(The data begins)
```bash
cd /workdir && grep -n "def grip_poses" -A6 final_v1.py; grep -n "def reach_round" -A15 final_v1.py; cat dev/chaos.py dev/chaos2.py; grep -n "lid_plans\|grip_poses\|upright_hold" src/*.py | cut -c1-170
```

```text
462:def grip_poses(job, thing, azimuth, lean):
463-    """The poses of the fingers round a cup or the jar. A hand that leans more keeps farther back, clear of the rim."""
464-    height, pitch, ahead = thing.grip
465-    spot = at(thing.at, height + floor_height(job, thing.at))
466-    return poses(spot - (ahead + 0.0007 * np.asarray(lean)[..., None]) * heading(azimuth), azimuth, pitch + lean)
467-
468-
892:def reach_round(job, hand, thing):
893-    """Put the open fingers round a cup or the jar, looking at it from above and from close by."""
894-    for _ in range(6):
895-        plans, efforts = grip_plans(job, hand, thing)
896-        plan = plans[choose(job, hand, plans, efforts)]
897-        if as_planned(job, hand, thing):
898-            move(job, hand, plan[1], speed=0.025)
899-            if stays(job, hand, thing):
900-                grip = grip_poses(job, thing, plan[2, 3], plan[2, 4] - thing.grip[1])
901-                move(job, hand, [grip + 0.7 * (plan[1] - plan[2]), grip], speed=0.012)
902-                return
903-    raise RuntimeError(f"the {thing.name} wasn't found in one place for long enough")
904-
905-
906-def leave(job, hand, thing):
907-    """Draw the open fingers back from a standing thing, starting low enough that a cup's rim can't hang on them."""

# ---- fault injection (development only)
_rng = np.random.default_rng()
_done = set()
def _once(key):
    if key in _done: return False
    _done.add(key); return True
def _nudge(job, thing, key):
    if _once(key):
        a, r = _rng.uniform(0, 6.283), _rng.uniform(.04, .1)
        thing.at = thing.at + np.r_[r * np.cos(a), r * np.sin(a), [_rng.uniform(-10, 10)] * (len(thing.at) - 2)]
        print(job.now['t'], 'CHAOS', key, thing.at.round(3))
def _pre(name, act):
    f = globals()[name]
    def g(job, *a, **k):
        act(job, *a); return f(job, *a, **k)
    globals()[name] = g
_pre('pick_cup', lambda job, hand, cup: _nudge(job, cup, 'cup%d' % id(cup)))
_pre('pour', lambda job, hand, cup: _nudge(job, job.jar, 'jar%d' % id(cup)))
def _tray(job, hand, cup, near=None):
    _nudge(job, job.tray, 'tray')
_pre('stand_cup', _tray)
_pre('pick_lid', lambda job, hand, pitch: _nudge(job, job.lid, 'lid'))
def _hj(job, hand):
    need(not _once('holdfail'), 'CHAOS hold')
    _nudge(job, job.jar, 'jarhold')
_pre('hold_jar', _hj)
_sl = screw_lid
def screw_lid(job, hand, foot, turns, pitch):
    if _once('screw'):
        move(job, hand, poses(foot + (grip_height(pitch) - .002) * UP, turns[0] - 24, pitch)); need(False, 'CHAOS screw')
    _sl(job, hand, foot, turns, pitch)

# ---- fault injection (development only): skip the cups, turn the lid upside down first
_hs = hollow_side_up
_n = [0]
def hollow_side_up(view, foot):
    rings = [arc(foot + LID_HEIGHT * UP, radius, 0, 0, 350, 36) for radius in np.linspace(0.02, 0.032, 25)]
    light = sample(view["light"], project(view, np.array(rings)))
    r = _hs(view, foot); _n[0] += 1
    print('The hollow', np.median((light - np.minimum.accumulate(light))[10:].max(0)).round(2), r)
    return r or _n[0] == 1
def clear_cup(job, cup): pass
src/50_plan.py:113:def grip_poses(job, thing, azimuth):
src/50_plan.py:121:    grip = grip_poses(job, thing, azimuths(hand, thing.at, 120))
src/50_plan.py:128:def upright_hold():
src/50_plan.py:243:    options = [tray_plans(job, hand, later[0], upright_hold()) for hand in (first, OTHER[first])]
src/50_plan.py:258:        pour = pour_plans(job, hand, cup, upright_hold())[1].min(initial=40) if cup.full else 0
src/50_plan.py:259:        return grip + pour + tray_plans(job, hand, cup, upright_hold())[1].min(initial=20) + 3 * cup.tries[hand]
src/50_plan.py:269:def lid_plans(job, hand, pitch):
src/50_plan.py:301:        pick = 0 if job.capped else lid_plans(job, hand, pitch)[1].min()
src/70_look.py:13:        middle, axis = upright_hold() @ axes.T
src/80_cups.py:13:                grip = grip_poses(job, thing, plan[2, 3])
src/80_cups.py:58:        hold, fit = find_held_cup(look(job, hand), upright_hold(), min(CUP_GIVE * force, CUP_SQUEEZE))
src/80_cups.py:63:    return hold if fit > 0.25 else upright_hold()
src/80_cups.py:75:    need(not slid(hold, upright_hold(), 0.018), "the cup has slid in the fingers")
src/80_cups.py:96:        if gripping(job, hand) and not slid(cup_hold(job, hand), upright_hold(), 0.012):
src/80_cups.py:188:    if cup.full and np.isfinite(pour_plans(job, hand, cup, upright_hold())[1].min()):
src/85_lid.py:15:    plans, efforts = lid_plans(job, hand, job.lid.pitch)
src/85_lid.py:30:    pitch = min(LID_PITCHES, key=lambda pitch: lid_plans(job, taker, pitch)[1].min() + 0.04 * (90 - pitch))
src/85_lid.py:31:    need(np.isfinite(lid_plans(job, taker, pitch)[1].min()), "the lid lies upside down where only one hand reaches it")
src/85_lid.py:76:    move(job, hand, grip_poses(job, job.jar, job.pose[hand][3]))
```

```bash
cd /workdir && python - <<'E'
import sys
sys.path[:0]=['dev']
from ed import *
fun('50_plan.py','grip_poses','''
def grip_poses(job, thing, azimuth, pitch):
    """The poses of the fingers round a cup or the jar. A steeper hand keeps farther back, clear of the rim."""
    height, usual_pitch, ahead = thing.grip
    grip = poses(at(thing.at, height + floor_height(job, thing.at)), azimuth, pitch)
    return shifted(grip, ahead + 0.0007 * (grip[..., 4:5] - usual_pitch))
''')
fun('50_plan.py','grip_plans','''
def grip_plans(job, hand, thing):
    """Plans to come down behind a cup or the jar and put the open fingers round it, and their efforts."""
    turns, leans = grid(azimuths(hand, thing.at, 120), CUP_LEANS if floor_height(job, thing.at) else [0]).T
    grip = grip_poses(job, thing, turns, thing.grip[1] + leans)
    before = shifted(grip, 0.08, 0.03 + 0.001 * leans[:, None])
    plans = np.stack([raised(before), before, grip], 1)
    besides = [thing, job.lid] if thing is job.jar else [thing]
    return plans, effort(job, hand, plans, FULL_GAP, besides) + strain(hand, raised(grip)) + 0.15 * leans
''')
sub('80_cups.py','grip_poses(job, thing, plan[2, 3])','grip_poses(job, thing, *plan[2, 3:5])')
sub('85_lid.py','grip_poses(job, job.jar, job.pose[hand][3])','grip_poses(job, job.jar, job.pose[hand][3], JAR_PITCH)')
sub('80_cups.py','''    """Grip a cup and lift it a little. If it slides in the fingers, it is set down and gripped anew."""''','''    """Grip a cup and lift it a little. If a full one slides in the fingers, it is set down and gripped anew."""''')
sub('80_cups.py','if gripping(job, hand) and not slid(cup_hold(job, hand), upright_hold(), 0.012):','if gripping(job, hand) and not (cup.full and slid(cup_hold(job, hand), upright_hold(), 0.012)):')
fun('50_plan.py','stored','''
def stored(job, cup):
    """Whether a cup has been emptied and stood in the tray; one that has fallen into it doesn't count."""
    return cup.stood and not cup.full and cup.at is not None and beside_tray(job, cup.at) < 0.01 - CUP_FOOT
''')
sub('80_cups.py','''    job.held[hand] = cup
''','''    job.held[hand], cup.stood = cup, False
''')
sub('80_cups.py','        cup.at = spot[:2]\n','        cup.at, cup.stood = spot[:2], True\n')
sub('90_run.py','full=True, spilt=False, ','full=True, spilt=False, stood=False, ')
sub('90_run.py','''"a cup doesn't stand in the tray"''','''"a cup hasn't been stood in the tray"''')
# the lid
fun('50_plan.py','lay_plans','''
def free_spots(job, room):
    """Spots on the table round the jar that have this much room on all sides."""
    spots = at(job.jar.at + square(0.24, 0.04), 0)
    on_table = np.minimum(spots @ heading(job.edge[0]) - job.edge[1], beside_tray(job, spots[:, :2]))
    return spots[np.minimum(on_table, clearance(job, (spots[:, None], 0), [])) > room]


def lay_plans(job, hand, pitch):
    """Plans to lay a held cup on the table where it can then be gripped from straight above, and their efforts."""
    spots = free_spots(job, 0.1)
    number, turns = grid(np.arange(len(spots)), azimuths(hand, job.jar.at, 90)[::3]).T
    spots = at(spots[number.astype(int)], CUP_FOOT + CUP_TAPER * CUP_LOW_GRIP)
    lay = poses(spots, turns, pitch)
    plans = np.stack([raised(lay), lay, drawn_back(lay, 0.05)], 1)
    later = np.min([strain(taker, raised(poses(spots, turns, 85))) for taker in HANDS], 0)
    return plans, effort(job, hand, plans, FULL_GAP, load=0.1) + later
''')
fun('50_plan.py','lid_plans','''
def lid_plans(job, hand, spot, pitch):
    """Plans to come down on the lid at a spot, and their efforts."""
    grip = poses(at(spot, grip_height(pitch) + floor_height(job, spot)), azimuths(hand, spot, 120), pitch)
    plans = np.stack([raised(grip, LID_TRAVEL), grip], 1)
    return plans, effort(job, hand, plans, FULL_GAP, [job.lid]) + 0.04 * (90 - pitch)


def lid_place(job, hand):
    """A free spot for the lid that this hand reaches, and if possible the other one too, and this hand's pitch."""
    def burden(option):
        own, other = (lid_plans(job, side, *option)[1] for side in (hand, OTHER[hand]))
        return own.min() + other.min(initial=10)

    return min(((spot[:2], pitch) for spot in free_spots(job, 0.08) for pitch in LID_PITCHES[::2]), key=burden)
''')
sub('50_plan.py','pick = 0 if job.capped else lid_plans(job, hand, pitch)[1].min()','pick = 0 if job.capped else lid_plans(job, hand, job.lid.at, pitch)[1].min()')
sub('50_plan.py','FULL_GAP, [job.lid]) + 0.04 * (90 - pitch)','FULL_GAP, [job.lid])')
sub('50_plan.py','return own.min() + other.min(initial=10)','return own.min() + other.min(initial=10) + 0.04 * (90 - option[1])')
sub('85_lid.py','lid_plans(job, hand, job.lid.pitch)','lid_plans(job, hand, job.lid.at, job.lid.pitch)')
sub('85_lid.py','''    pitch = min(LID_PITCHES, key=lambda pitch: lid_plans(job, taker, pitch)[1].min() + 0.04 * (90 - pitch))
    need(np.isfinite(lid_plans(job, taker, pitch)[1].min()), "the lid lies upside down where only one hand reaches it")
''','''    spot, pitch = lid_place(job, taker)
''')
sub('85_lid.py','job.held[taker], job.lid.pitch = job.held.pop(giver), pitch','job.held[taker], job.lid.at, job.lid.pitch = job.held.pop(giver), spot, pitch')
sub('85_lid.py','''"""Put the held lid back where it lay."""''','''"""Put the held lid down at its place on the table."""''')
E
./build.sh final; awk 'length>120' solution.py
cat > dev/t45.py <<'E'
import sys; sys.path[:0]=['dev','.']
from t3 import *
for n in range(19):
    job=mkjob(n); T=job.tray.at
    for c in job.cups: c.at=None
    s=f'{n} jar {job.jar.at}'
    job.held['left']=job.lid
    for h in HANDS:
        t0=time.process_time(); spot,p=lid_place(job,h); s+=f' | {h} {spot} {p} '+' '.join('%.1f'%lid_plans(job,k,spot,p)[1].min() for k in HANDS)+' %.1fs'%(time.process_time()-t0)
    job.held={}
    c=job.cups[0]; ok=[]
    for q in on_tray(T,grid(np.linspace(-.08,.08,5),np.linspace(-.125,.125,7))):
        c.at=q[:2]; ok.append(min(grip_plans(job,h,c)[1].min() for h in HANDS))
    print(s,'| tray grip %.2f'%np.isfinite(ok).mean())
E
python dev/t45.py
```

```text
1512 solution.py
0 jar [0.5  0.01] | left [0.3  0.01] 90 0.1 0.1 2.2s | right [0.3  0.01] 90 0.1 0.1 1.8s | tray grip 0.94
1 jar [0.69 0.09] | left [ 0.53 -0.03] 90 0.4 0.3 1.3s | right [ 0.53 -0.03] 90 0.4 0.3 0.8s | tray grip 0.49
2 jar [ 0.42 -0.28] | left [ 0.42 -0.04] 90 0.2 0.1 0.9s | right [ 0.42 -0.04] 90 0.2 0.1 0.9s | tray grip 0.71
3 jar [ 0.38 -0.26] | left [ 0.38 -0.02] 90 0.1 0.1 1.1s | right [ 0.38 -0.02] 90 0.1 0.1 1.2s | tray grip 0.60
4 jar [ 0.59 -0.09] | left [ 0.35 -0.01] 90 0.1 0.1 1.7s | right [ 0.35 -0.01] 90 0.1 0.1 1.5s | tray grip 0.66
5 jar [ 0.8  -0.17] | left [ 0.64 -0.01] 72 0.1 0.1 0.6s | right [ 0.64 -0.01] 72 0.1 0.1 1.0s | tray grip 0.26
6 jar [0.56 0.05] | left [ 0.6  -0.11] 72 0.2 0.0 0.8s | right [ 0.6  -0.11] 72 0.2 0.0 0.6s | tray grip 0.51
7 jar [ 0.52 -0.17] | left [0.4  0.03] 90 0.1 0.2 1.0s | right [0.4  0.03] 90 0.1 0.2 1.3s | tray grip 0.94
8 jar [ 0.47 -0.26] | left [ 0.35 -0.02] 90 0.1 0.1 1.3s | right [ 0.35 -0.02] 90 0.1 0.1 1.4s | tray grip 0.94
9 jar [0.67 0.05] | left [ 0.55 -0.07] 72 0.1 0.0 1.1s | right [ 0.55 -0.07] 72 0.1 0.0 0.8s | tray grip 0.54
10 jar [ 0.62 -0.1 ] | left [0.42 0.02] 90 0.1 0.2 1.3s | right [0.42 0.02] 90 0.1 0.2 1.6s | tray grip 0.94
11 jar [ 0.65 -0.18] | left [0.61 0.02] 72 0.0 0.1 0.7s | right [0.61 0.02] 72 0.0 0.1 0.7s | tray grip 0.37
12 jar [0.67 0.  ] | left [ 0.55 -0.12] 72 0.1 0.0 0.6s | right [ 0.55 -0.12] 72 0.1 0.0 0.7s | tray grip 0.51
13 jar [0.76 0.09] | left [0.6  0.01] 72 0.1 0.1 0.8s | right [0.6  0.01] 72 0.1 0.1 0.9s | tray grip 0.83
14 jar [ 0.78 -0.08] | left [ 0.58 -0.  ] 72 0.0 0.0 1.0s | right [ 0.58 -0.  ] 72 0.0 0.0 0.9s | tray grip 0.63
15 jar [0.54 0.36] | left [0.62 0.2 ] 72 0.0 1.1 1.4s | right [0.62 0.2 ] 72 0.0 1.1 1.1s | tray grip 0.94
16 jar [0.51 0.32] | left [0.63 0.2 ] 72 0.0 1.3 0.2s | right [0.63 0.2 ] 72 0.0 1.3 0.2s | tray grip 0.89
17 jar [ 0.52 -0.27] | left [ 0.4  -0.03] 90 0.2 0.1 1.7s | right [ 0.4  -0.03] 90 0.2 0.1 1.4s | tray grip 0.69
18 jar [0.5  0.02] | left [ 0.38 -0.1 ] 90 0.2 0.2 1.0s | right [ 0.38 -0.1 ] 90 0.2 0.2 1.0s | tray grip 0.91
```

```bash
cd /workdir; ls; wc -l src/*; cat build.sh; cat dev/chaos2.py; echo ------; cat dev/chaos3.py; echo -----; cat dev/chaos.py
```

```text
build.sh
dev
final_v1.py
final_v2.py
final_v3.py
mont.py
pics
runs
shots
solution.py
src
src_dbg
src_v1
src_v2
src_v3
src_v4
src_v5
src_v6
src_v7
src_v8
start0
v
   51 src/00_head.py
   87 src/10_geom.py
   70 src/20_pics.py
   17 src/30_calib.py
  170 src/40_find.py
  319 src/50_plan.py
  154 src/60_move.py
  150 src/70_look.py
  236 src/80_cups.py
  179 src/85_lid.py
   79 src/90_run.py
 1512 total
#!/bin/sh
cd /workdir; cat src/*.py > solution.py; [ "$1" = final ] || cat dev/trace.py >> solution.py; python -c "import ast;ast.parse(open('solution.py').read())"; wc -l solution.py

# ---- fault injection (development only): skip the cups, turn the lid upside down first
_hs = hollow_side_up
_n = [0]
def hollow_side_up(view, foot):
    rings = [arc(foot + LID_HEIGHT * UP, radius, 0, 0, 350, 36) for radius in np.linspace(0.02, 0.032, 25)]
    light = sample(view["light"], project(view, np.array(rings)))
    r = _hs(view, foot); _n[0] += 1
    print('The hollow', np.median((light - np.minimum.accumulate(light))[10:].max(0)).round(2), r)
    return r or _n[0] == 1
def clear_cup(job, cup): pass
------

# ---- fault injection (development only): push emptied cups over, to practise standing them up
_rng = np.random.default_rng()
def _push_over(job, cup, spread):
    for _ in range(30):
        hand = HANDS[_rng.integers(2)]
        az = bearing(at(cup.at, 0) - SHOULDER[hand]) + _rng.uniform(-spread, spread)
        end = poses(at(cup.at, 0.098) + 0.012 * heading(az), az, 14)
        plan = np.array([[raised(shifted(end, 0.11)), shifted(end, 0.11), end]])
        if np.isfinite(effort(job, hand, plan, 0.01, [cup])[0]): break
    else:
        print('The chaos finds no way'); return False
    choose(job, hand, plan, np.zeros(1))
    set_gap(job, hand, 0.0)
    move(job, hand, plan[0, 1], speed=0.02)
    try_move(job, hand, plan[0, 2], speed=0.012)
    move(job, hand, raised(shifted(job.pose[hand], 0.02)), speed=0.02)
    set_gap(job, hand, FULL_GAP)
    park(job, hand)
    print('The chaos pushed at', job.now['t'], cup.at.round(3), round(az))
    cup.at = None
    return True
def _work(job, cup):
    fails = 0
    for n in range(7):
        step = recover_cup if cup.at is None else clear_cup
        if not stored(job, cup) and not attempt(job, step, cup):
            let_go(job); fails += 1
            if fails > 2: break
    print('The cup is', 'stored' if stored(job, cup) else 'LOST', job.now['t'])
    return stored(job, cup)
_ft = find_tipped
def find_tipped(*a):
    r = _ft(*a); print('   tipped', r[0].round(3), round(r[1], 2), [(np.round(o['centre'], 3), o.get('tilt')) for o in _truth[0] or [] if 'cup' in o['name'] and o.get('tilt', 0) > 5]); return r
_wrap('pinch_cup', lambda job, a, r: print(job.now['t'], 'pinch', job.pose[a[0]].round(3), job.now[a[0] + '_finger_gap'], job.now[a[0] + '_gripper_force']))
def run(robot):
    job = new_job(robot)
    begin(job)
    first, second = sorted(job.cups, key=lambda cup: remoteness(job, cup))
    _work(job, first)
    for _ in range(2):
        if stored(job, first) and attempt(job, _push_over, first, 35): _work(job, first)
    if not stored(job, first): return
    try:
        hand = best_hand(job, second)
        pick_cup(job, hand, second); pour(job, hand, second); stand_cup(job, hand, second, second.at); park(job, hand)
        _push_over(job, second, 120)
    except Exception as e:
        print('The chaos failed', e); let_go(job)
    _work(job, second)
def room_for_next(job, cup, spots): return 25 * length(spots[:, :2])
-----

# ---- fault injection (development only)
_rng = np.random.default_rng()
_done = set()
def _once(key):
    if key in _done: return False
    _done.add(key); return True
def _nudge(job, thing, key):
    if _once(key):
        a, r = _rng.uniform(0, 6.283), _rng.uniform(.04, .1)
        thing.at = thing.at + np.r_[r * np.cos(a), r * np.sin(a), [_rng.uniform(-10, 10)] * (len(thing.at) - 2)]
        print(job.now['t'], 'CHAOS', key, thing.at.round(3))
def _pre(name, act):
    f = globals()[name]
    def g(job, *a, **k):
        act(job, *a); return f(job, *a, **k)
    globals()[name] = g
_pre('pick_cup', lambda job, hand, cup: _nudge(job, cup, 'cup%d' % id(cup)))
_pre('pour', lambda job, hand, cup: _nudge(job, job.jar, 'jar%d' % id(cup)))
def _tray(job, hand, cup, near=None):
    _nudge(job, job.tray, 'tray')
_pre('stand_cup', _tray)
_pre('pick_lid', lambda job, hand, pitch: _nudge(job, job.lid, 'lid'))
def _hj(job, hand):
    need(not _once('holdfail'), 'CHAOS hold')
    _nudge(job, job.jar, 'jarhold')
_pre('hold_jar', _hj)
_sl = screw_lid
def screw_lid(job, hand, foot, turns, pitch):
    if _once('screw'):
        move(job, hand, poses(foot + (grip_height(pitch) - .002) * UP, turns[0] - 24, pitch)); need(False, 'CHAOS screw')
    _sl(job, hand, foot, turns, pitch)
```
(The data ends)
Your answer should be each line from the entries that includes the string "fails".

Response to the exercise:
    fails = 0
            let_go(job); fails += 1
            if fails > 2: break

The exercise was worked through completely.